In 2009, he received two objectionable conduct penalties and an undisclosed fine from the CFL for a touchdown celebration against the Tiger-Cats on July 1, in which he removed his helmet, jersey, and shoulder pads, and laid down in the end zone in what he said was a tribute to the recently deceased pop star, Michael Jackson. The Argonauts publicly supported the fine and disciplined Bruce additionally and he apologized to teammates at a team meeting the following day. Head coach Bart Andrus took some responsibility on himself, however, noting that, "I made the mistake of telling him in camp that once he got to the end zone I didn't care what he did but he's straight with it now and I think next time around he will celebrate in an appropriate manner."

===Hamilton Tiger-Cats===
On July 29, 2009, Bruce was traded to the Hamilton Tiger-Cats in exchange for the rights to Corey Mace, a third round pick in the 2010 CFL draft, and a conditional third round pick in the 2011 CFL draft a week after a dispute with coach Andrus became public and Bruce was left home for the Week 4 game in Winnipeg.

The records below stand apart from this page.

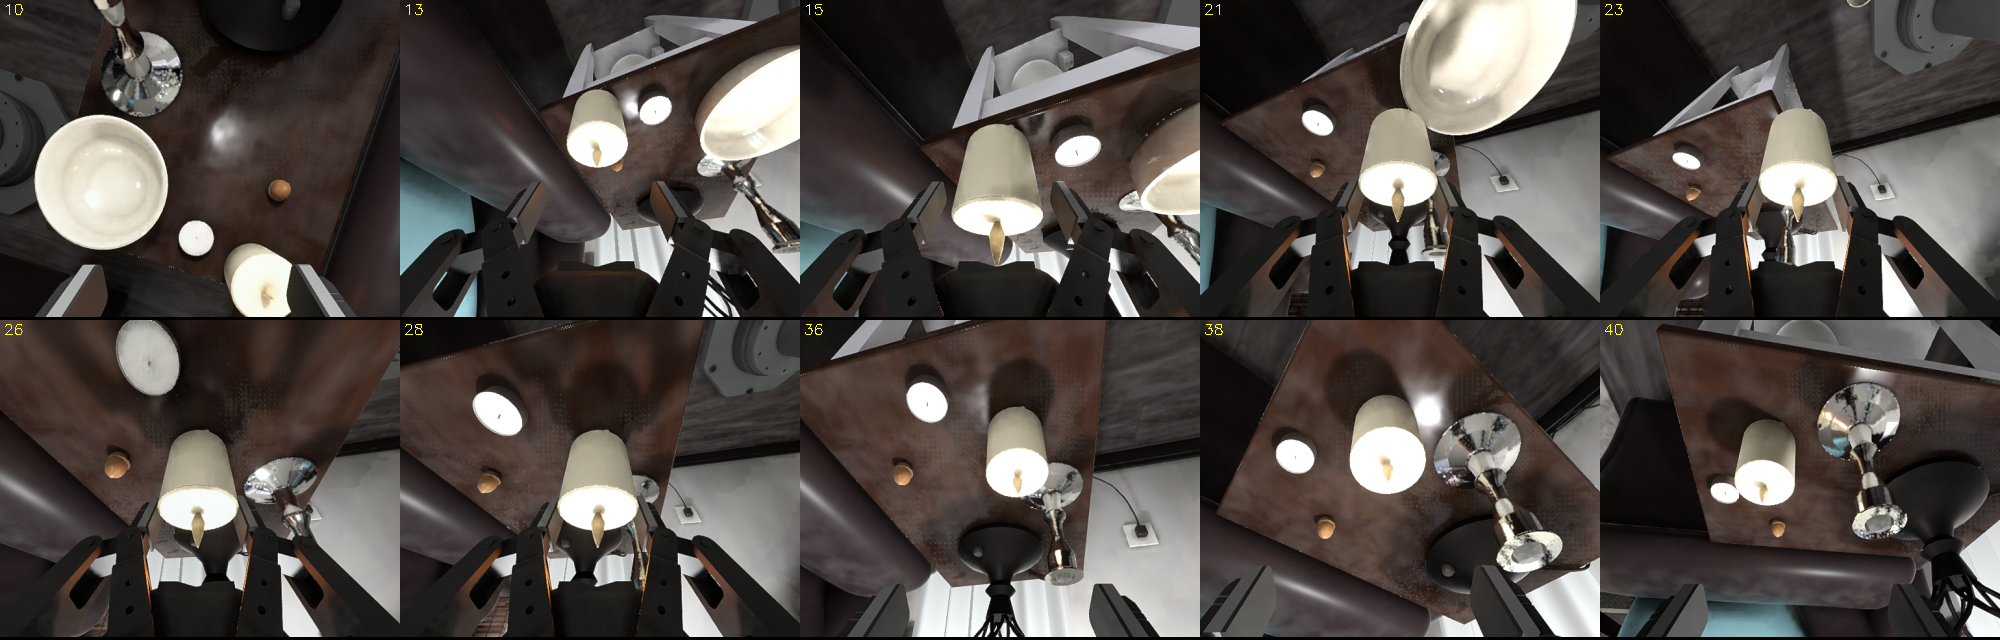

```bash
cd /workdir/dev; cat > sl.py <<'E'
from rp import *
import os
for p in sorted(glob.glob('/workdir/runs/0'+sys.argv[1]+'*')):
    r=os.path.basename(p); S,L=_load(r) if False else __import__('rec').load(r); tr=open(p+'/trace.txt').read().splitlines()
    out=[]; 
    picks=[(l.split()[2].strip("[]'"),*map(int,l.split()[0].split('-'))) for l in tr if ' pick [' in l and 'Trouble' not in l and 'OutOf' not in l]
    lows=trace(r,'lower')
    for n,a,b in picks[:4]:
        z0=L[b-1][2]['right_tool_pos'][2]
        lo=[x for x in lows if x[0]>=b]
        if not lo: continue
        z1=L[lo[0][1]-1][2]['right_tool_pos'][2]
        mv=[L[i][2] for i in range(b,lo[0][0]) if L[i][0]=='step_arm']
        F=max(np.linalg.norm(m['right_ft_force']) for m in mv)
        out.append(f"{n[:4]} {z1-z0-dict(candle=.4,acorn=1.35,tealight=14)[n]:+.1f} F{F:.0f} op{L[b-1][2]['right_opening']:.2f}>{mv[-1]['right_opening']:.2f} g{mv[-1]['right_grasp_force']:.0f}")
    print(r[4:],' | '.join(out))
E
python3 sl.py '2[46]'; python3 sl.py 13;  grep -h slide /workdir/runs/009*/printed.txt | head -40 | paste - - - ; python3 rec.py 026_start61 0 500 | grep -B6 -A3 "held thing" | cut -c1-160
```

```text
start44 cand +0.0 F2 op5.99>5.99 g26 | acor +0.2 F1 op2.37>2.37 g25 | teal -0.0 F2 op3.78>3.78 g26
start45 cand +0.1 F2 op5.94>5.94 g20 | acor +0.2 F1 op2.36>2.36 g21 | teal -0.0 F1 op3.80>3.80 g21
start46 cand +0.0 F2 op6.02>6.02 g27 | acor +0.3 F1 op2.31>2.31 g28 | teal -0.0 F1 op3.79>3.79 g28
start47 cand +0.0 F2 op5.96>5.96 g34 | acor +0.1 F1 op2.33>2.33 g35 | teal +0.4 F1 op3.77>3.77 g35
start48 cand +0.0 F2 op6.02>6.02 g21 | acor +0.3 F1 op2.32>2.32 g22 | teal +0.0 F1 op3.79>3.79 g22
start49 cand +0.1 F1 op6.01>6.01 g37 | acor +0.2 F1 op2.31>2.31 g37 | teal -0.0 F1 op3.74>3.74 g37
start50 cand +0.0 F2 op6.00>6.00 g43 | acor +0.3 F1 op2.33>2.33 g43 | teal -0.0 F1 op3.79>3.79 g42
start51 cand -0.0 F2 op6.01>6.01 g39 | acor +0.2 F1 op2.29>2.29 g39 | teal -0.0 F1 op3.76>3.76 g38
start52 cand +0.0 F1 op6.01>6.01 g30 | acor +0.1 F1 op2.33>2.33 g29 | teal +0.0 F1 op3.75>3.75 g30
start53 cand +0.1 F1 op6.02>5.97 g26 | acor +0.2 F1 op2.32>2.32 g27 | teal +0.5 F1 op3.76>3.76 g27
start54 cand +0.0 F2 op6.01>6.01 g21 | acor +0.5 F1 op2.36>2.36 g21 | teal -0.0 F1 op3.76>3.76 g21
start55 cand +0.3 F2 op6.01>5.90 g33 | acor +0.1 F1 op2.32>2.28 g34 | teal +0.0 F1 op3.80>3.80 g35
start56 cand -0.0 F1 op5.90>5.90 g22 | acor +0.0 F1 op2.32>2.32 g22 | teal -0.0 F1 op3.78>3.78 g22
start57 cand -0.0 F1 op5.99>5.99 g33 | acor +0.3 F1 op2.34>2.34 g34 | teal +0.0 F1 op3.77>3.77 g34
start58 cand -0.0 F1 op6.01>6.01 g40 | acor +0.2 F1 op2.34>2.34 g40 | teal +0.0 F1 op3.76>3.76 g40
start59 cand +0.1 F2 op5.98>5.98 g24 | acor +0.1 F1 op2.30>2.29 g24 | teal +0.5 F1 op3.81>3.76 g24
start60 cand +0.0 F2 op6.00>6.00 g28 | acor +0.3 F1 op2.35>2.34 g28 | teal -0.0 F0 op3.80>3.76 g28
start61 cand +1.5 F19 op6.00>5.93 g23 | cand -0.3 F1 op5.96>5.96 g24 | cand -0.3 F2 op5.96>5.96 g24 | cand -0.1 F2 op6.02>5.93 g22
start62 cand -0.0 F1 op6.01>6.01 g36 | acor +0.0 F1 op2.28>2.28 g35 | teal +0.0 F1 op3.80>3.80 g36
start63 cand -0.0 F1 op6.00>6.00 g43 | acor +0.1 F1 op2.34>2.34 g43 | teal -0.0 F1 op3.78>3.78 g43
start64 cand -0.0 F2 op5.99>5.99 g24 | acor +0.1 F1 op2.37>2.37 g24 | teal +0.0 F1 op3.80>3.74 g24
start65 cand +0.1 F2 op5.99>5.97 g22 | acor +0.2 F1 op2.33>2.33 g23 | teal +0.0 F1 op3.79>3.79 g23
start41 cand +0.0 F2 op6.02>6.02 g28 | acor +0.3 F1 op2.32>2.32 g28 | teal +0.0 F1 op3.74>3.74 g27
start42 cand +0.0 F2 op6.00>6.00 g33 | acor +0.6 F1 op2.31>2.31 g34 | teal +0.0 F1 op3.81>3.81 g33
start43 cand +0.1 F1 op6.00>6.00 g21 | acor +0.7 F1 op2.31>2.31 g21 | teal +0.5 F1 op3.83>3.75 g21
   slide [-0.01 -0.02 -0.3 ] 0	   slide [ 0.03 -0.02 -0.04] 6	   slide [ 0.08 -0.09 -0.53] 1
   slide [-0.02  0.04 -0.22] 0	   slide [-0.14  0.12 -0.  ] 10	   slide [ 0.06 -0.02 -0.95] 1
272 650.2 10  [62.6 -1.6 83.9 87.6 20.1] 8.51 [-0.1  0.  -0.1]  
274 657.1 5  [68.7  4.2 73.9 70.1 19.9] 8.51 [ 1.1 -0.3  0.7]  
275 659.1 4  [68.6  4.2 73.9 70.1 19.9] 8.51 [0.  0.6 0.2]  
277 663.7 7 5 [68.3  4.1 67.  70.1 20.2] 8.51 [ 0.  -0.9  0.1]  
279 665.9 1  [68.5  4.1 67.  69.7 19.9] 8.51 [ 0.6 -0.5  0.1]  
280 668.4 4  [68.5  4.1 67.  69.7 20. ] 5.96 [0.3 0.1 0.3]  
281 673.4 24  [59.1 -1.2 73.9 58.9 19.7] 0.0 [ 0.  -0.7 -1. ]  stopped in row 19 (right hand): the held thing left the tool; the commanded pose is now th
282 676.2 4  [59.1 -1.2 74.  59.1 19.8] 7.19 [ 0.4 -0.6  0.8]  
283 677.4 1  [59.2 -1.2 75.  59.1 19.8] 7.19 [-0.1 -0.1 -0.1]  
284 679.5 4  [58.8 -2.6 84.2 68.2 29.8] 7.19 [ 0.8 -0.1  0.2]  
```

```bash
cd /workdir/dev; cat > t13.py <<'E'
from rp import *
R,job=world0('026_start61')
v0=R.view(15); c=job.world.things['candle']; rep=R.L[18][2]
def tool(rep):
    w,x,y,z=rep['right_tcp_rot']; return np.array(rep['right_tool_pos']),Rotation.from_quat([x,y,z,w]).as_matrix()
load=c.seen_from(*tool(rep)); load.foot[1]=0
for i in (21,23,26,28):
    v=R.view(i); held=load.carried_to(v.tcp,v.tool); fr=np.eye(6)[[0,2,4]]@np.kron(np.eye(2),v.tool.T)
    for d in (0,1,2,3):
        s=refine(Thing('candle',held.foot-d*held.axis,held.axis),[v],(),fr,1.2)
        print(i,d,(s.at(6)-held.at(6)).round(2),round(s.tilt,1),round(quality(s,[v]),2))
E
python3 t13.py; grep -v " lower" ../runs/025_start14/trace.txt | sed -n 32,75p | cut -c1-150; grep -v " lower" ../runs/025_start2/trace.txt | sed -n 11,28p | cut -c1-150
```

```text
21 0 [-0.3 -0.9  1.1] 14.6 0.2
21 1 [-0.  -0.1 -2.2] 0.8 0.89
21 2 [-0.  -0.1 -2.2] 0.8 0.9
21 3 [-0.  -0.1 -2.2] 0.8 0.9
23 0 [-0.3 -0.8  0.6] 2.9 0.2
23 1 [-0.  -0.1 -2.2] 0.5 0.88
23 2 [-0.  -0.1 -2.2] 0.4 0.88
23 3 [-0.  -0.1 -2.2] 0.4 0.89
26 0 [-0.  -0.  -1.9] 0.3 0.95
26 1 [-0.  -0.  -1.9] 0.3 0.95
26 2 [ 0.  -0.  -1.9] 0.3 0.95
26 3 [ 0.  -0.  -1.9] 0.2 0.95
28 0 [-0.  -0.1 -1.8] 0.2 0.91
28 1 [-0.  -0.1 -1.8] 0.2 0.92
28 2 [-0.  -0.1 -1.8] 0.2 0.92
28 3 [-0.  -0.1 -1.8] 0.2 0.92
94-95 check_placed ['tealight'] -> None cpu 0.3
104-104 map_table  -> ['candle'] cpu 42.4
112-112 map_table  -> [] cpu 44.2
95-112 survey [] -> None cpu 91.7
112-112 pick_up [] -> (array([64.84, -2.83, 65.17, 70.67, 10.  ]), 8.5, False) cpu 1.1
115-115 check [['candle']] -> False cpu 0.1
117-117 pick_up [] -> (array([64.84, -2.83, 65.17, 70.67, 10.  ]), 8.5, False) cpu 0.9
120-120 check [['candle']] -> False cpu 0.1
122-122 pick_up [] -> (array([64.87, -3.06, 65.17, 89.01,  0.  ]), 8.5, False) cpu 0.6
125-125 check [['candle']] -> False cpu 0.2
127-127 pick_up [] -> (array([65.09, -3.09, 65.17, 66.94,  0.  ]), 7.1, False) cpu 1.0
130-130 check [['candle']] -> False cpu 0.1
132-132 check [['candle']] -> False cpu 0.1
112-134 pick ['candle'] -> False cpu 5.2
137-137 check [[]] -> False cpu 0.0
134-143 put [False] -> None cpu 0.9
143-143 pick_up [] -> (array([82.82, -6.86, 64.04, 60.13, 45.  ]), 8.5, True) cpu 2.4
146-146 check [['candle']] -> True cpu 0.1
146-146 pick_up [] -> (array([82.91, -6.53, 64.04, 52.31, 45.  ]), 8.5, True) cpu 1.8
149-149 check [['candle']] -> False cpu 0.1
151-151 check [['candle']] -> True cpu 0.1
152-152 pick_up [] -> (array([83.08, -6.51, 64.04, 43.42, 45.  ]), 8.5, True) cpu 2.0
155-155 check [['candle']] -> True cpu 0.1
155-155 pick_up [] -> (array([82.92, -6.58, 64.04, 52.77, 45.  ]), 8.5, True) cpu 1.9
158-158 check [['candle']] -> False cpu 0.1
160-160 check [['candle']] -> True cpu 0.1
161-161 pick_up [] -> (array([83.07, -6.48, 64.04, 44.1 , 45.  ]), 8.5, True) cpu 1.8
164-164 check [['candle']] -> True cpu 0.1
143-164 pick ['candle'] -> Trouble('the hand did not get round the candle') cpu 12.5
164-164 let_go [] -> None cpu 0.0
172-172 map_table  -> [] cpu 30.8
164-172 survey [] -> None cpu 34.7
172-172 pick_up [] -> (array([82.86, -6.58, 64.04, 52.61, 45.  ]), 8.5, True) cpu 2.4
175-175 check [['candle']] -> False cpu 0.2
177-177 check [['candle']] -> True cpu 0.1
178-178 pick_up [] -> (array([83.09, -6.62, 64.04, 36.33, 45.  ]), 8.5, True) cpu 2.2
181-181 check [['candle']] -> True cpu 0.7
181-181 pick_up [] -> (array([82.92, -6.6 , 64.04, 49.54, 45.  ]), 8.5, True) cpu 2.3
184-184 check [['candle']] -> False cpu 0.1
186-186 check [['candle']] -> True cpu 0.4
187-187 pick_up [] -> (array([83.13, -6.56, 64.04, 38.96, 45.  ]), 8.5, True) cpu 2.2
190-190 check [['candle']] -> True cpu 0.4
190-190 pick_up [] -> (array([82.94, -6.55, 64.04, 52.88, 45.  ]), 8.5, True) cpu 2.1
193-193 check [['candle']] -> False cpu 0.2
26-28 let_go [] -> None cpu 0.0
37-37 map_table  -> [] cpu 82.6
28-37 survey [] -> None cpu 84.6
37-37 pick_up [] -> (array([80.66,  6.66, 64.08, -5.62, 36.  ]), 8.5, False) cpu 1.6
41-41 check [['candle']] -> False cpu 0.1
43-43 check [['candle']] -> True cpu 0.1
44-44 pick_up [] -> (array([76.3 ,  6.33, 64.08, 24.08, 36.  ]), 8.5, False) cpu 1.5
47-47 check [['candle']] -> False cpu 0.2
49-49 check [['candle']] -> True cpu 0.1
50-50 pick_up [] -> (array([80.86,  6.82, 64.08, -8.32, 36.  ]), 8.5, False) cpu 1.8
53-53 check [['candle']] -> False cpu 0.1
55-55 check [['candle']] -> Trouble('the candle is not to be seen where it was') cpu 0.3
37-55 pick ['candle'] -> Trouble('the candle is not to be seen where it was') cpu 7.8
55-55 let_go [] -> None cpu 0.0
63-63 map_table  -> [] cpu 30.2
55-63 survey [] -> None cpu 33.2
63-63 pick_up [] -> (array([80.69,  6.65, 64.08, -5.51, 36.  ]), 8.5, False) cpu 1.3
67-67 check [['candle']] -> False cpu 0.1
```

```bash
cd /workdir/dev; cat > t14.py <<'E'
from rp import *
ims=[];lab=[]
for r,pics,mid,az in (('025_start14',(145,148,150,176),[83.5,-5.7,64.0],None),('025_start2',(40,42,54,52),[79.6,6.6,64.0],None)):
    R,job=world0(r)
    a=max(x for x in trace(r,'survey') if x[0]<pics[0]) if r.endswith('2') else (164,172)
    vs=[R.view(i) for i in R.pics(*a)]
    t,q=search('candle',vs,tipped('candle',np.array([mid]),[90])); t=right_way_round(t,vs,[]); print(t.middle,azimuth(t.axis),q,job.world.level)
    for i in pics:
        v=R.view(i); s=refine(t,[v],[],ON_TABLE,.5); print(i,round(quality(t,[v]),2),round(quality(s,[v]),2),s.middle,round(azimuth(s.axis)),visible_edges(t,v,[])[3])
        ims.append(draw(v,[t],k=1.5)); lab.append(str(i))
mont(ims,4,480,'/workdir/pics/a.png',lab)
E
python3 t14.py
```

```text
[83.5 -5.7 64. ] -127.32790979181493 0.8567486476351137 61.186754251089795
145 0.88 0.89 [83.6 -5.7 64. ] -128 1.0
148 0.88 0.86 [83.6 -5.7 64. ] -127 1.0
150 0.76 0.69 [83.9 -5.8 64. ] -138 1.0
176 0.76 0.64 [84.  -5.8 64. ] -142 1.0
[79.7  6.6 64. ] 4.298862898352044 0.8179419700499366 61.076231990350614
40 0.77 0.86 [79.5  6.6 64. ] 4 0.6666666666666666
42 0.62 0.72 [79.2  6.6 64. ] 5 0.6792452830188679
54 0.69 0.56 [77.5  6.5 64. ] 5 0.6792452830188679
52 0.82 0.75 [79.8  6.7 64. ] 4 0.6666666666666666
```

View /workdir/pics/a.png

In July 2011, Bruce declared his intention to change his name to "Runako Reth".

===BC Lions===
On August 3, 2011, Bruce was traded to the BC Lions in exchange for a third-round draft pick in the 2012 CFL draft and an additional conditional draft pick in the 2013 CFL Draft. Bruce had a productive season with the Lions, recording 49 catches for 755 yards and eight touchdowns in 12 games. In the 99th Grey Cup game against the Winnipeg Blue Bombers, he had 73 yards receiving and a touchdown and won his second championship. During the following off-season, he signed a contract extension with the Lions. On January 18, 2013, Bruce was released by the BC Lions.

===Montreal Alouettes===
On January 21, 2013, Bruce signed with the Montreal Alouettes of the Canadian Football League. Arland Bruce had a respectable 2013 season with the Alouettes. He contributed 64 pass receptions, his most since 2010, for 851 yards with 5 touchdowns. In February 2014, Bruce was fined an undisclosed amount by the CFL following his Instagram post in which he told openly gay NFL prospect Michael Sam to, "get on his knees and submit to God fully". Bruce was released by the Alouettes in late February. Bruce's high salary along with the belief that new head coach Tom Higgins would start two Canadian wide receivers were cited as the reasons for his dismissal.

==CFL statistics==
| Receiving | | Regular season | | Playoffs | | | | | | | | | |
| Year | Team | Games | No. | Yards | Avg | Long | TD | Games | No. | Yards | Avg | Long | TD |
| 2001 | WPG | 18 | 48 | 818 | 17.0 | 62 | 7 | 2 | 7 | 122 | 17.4 | 38 | 1 |
| 2002 | WPG | 18 | 67 | 1,062 | 15.9 | 55 | 12 | 2 | 3 | 79 | 26.3 | 33 | 0 |
| 2004 | TOR | 7 | 16 | 247 | 15.4 | 34 | 1 | 3 | 22 | 228 | 10.4 | 25 | 2 |
| 2005 | TOR | 16 | 67 | 1,205 | 18.0 | 89 | 11 | 1 | 2 | 17 | 8.5 | 7 | 0 |
| 2006 | TOR | 18 | 77 | 1,370 | 17.8 | 94 | 11 | 2 | 10 | 186 | 18.6 | 77 | 2 |
| 2007 | TOR | 14 | 61 | 839 | 13.8 | 49 | 7 | 1 | 4 | 131 | 32.8 | 90 | 0 |
| 2008 | TOR | 18 | 92 | 1,210 | 13.2 | 51 | 9 | Team did not qualify | | | | | |
| 2009 | TOR | 3 | 14 | 199 | 14.2 | 38 | 1 | | | | | | |
| 2009 | HAM | 14 | 74 | 1,043 | 14.1 | 49 | 9 | 1 | 6 | 80 | 13.3 | 36 | 0 |
| 2010 | HAM | 16 | 86 | 1,303 | 15.2 | 58 | 8 | 1 | 7 | 76 | 10.9 | 22 | 0 |
| 2011 | HAM | 4 | 9 | 104 | 11.6 | 33 | 0 | | | | | | |
| 2011 | BC | 12 | 49 | 755 | 15.4 | 100 | 8 | 2 | 9 | 155 | 17.2 | 43 | 1 |
| 2012 | BC | 18 | 43 | 603 | 14.0 | 55 | 5 | 1 | 6 | 56 | 9.3 | 19 | 0 |
| 2013 | MTL | 17 | 64 | 851 | 13.3 | 86 | 5 | 1 | 2 | 26 | 13 | 15 | 0 |
| CFL totals | 193 | 767 | 11,609 | 15.1 | 100 | 94 | 17 | 78 | 1,156 | 14.8 | 90 | 6 | |

==Personal life==
His parents are Yolanda Bruce and Arland Richard Bruce Jr. Bruce was married to Linda Bruce, their children include three sons named Arland Bruce IV, Aiden Bruce, and Akobi Bruce. He has two sisters Denise (Kansas) and Kama (California) and one brother Bryson (North Carolina). Bruce is the cousin of former NFL wide receiver Isaac Bruce.